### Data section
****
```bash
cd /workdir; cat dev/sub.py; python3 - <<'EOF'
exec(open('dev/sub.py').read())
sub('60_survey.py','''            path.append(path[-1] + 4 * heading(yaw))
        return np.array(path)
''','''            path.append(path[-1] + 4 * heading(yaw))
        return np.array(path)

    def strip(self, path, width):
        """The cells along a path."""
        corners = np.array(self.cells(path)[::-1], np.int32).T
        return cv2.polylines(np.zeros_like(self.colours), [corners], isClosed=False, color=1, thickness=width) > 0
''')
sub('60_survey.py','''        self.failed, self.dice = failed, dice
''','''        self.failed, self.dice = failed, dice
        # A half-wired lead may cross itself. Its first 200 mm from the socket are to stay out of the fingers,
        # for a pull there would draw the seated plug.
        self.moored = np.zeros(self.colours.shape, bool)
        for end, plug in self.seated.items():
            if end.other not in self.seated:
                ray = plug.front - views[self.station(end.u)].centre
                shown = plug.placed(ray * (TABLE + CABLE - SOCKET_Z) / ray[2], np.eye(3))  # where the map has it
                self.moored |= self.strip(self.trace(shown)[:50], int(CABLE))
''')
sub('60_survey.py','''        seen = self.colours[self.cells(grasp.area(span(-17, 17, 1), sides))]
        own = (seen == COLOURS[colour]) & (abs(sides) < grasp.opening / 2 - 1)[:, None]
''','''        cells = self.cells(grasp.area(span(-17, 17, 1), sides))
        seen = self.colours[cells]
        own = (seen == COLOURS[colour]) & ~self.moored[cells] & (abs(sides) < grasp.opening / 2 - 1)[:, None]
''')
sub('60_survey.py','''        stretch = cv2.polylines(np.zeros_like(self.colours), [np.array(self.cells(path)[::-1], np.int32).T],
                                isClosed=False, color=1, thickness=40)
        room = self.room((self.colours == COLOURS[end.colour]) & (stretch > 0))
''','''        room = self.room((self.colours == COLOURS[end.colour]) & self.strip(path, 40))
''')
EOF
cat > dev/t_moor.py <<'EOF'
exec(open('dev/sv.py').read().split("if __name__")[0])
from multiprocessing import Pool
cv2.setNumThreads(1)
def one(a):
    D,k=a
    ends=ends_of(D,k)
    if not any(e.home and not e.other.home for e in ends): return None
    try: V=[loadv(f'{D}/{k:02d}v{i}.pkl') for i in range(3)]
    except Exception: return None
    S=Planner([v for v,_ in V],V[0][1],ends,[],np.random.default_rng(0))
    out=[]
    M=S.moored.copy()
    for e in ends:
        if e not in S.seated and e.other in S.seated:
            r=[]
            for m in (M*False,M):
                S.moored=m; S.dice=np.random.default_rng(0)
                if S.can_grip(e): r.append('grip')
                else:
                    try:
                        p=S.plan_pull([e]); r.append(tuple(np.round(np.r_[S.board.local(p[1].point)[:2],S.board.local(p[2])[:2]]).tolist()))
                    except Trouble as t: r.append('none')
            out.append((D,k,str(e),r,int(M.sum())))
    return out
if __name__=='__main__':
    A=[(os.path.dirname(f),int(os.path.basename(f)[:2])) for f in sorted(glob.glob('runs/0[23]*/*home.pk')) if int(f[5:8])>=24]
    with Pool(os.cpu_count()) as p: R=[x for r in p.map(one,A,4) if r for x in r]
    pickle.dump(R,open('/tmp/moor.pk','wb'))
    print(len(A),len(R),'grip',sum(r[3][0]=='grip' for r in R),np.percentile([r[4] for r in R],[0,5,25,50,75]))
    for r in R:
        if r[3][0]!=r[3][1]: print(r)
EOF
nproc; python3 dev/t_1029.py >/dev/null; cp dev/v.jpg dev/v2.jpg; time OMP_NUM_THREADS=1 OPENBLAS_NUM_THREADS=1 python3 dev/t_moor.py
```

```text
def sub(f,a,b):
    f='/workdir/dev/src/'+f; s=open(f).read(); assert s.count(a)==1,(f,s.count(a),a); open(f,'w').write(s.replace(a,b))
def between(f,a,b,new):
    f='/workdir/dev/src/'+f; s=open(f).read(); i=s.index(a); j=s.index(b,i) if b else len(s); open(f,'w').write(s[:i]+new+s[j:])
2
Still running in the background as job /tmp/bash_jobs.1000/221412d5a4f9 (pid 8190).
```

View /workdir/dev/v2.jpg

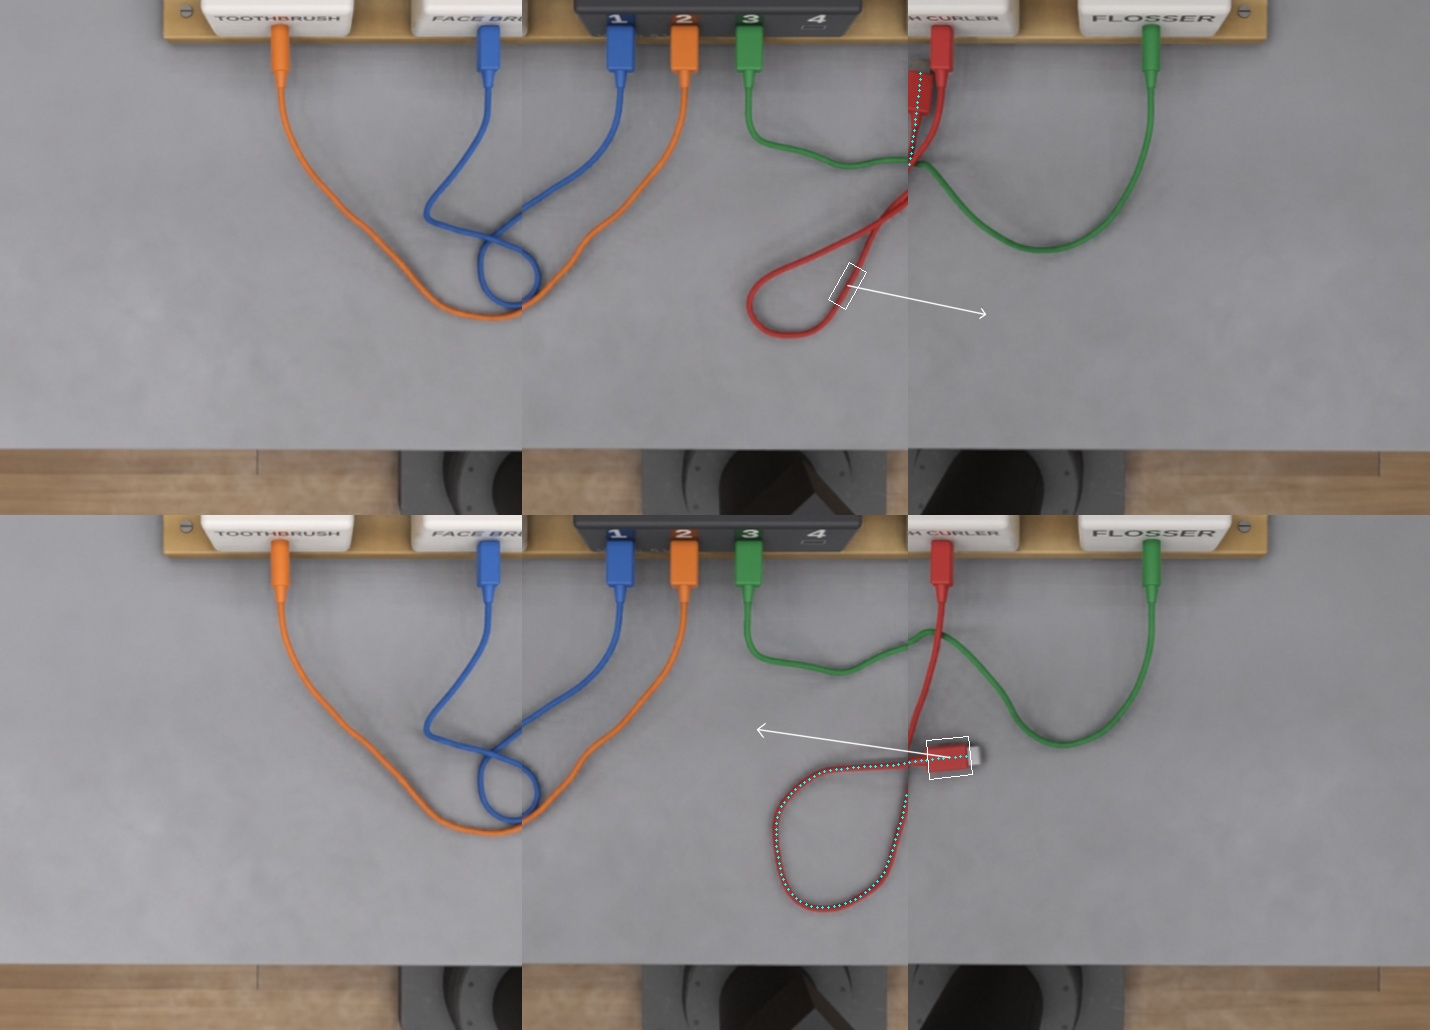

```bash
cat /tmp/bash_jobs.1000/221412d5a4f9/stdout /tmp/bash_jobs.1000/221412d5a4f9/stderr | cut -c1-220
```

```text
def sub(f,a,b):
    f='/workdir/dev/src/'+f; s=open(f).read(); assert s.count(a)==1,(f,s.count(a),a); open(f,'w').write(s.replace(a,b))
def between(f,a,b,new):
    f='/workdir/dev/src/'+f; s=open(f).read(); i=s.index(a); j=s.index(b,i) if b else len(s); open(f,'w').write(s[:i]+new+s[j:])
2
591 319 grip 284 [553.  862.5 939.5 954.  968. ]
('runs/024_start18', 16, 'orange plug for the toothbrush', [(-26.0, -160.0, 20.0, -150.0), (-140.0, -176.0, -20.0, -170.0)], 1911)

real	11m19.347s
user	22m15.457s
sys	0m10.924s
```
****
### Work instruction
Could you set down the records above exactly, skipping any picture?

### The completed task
```bash
cd /workdir; cat dev/sub.py; python3 - <<'EOF'
exec(open('dev/sub.py').read())
sub('60_survey.py','''            path.append(path[-1] + 4 * heading(yaw))
        return np.array(path)
''','''            path.append(path[-1] + 4 * heading(yaw))
        return np.array(path)

    def strip(self, path, width):
        """The cells along a path."""
        corners = np.array(self.cells(path)[::-1], np.int32).T
        return cv2.polylines(np.zeros_like(self.colours), [corners], isClosed=False, color=1, thickness=width) > 0
''')
sub('60_survey.py','''        self.failed, self.dice = failed, dice
''','''        self.failed, self.dice = failed, dice
        # A half-wired lead may cross itself. Its first 200 mm from the socket are to stay out of the fingers,
        # for a pull there would draw the seated plug.
        self.moored = np.zeros(self.colours.shape, bool)
        for end, plug in self.seated.items():
            if end.other not in self.seated:
                ray = plug.front - views[self.station(end.u)].centre
                shown = plug.placed(ray * (TABLE + CABLE - SOCKET_Z) / ray[2], np.eye(3))  # where the map has it
                self.moored |= self.strip(self.trace(shown)[:50], int(CABLE))
''')
sub('60_survey.py','''        seen = self.colours[self.cells(grasp.area(span(-17, 17, 1), sides))]
        own = (seen == COLOURS[colour]) & (abs(sides) < grasp.opening / 2 - 1)[:, None]
''','''        cells = self.cells(grasp.area(span(-17, 17, 1), sides))
        seen = self.colours[cells]
        own = (seen == COLOURS[colour]) & ~self.moored[cells] & (abs(sides) < grasp.opening / 2 - 1)[:, None]
''')
sub('60_survey.py','''        stretch = cv2.polylines(np.zeros_like(self.colours), [np.array(self.cells(path)[::-1], np.int32).T],
                                isClosed=False, color=1, thickness=40)
        room = self.room((self.colours == COLOURS[end.colour]) & (stretch > 0))
''','''        room = self.room((self.colours == COLOURS[end.colour]) & self.strip(path, 40))
''')
EOF
cat > dev/t_moor.py <<'EOF'
exec(open('dev/sv.py').read().split("if __name__")[0])
from multiprocessing import Pool
cv2.setNumThreads(1)
def one(a):
    D,k=a
    ends=ends_of(D,k)
    if not any(e.home and not e.other.home for e in ends): return None
    try: V=[loadv(f'{D}/{k:02d}v{i}.pkl') for i in range(3)]
    except Exception: return None
    S=Planner([v for v,_ in V],V[0][1],ends,[],np.random.default_rng(0))
    out=[]
    M=S.moored.copy()
    for e in ends:
        if e not in S.seated and e.other in S.seated:
            r=[]
            for m in (M*False,M):
                S.moored=m; S.dice=np.random.default_rng(0)
                if S.can_grip(e): r.append('grip')
                else:
                    try:
                        p=S.plan_pull([e]); r.append(tuple(np.round(np.r_[S.board.local(p[1].point)[:2],S.board.local(p[2])[:2]]).tolist()))
                    except Trouble as t: r.append('none')
            out.append((D,k,str(e),r,int(M.sum())))
    return out
if __name__=='__main__':
    A=[(os.path.dirname(f),int(os.path.basename(f)[:2])) for f in sorted(glob.glob('runs/0[23]*/*home.pk')) if int(f[5:8])>=24]
    with Pool(os.cpu_count()) as p: R=[x for r in p.map(one,A,4) if r for x in r]
    pickle.dump(R,open('/tmp/moor.pk','wb'))
    print(len(A),len(R),'grip',sum(r[3][0]=='grip' for r in R),np.percentile([r[4] for r in R],[0,5,25,50,75]))
    for r in R:
        if r[3][0]!=r[3][1]: print(r)
EOF
nproc; python3 dev/t_1029.py >/dev/null; cp dev/v.jpg dev/v2.jpg; time OMP_NUM_THREADS=1 OPENBLAS_NUM_THREADS=1 python3 dev/t_moor.py
```

```text
def sub(f,a,b):
    f='/workdir/dev/src/'+f; s=open(f).read(); assert s.count(a)==1,(f,s.count(a),a); open(f,'w').write(s.replace(a,b))
def between(f,a,b,new):
    f='/workdir/dev/src/'+f; s=open(f).read(); i=s.index(a); j=s.index(b,i) if b else len(s); open(f,'w').write(s[:i]+new+s[j:])
2
Still running in the background as job /tmp/bash_jobs.1000/221412d5a4f9 (pid 8190).
```

View /workdir/dev/v2.jpg


```bash
cat /tmp/bash_jobs.1000/221412d5a4f9/stdout /tmp/bash_jobs.1000/221412d5a4f9/stderr | cut -c1-220
```

```text
def sub(f,a,b):
    f='/workdir/dev/src/'+f; s=open(f).read(); assert s.count(a)==1,(f,s.count(a),a); open(f,'w').write(s.replace(a,b))
def between(f,a,b,new):
    f='/workdir/dev/src/'+f; s=open(f).read(); i=s.index(a); j=s.index(b,i) if b else len(s); open(f,'w').write(s[:i]+new+s[j:])
2
591 319 grip 284 [553.  862.5 939.5 954.  968. ]
('runs/024_start18', 16, 'orange plug for the toothbrush', [(-26.0, -160.0, 20.0, -150.0), (-140.0, -176.0, -20.0, -170.0)], 1911)

real	11m19.347s
user	22m15.457s
sys	0m10.924s
```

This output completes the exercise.